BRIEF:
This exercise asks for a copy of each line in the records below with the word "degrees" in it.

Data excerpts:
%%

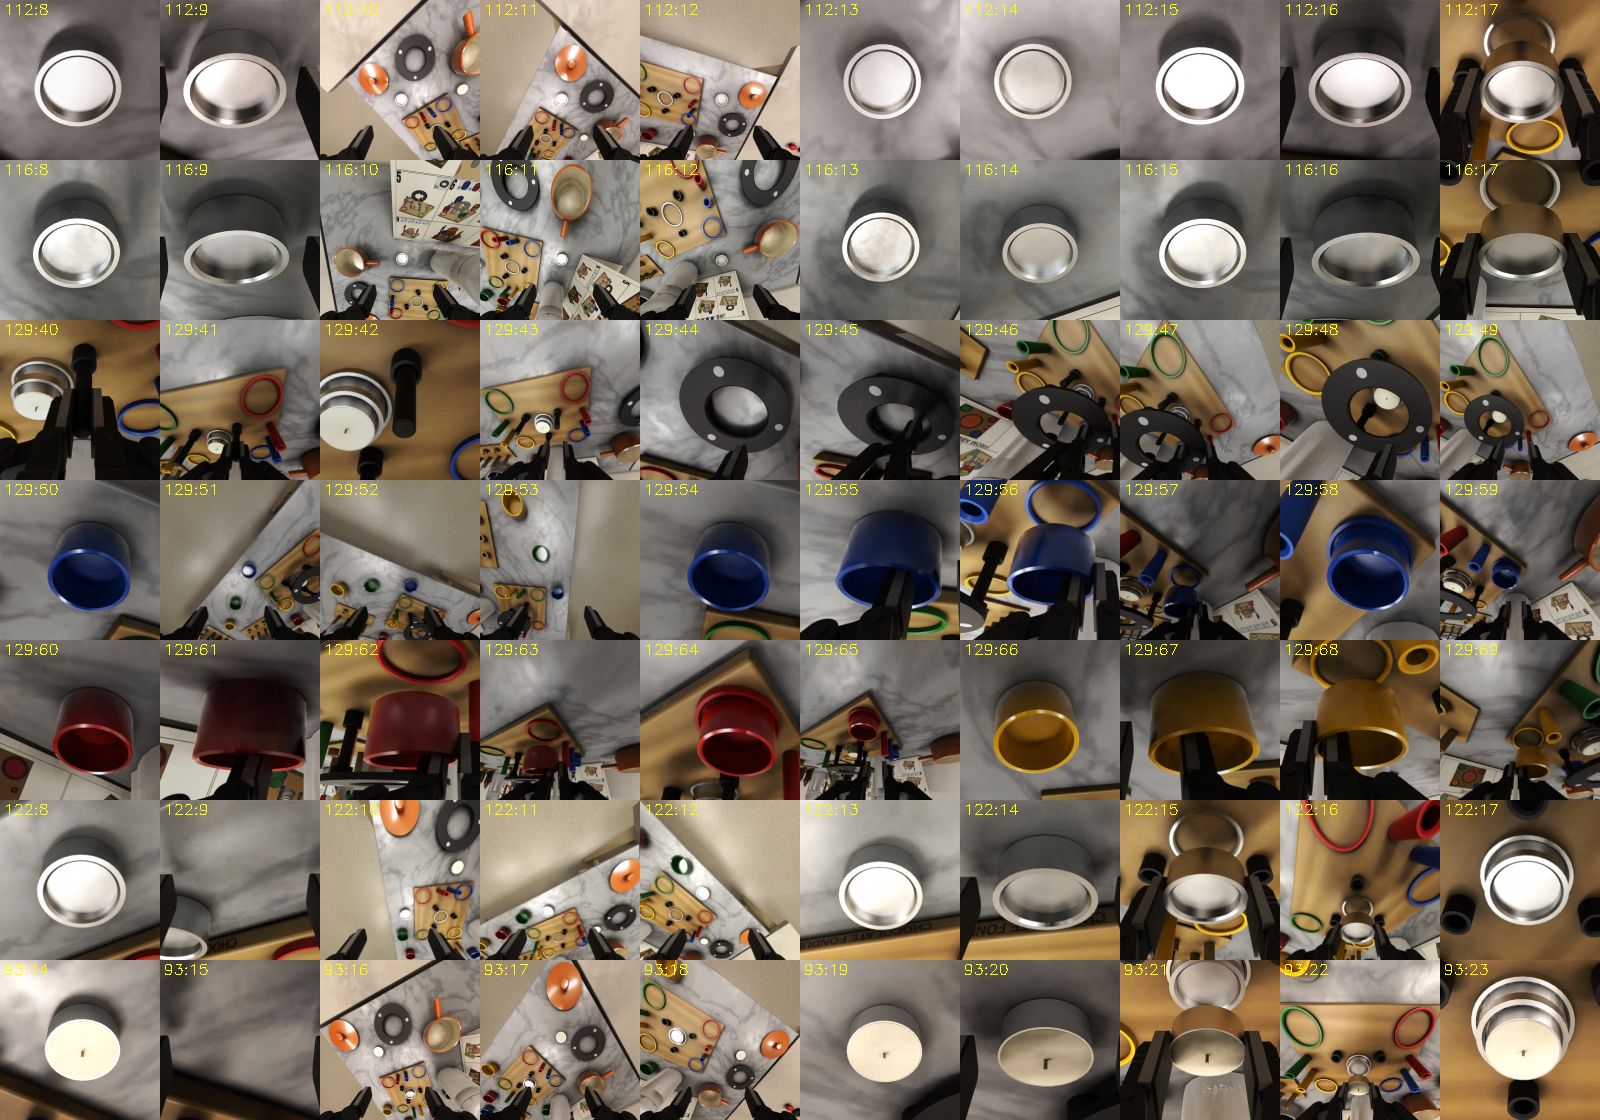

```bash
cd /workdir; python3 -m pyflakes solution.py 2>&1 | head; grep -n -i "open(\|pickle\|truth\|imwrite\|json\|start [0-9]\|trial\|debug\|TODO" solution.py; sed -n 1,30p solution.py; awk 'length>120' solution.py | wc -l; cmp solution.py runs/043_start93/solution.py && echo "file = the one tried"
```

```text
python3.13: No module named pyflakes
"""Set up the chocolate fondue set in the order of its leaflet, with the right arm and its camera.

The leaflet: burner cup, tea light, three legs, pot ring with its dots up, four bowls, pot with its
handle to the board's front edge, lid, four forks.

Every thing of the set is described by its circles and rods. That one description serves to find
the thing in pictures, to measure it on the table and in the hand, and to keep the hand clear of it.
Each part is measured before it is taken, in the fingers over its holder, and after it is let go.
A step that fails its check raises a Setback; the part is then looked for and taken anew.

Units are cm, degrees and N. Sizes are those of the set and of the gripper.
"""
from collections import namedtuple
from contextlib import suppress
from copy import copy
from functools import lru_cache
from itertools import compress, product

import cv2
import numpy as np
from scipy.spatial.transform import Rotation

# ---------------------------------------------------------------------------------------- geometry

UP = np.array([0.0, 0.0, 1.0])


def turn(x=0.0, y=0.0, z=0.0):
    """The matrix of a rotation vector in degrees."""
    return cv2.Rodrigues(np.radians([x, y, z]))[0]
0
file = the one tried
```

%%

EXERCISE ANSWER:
Units are cm, degrees and N. Sizes are those of the set and of the gripper.
    """The matrix of a rotation vector in degrees."""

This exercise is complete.